指でなぞって凸凹が感じられるほどのものもあるので、見栄えを気にする場合や、寸法精度を必要とする場合は切削やブラスト加工によって表面を滑らかにする必要があります。
対して常温で圧延する冷間圧延の場合、表面が非常に滑らかなミガキ材になります。
表面をそのまま使用できるため、黒皮材に比べて高価ですが、黒皮材を調達し、表面を加工するよりは低いコストで済みます。
材料手配をする時には、「SS400 黒皮材」や「S45C ミガキ材」のように黒皮材なのかミガキ材なのかを指定します。
仮に「SS400」のように注文すると黒皮材とミガキ材のどちらが入荷するかわかりません。
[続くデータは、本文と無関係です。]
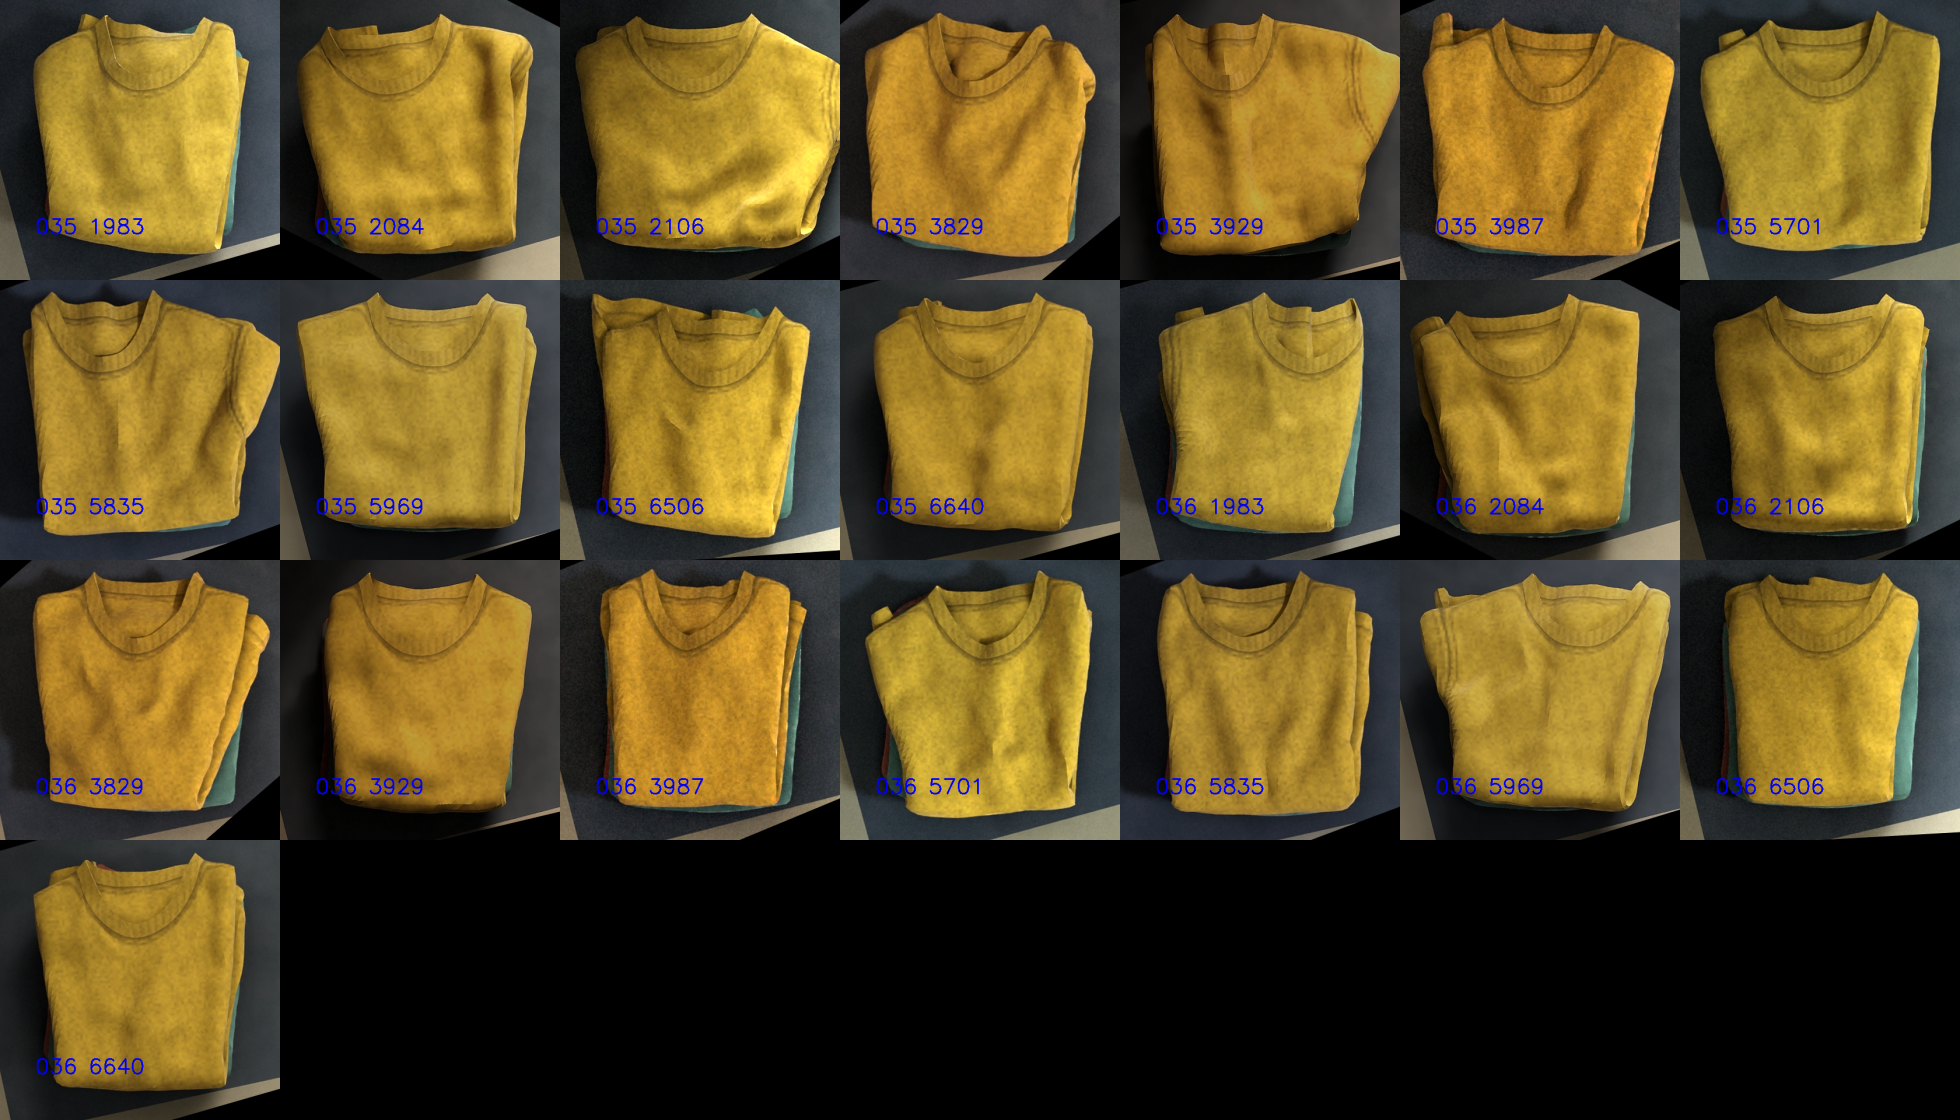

ただし、SPCCのような冷間圧延鋼板の場合はミガキ材しかないので、指定の必要はありません。
H型鋼やI型鋼などの形鋼には黒皮材しかないため、それを利用することになります。
もし滑らかな面が必要な場合は切削加工して使う必要があります。
特徴・性質よく黒皮材は錆づらいと言われるように、黒皮は鋼材の表面を腐食から守ります。
鉄につく錆には赤錆と黒錆の2種類があります。
赤錆はFe2O3の化学式で、私たちが錆と聞いてイメージするあの赤いボロボロの錆です。
この錆は悪者で、鉄をどんどん腐食させ、朽ちさせていきます。
これに対して、黒錆はFe3O4と表される錆で、鉄の表面に酸化膜を作ります。
この錆は鉄の表面をコーティングするので、赤錆などから内部を守る良性の錆であり、黒皮の正体はこの黒錆です。
ただ、黒皮には小さな穴がたくさん空いているため、そこに錆が発生することもあり、防塵目的に黒皮を使うには少々心もとないと言わざるを得ず、黒皮を除去して使うことが多いです。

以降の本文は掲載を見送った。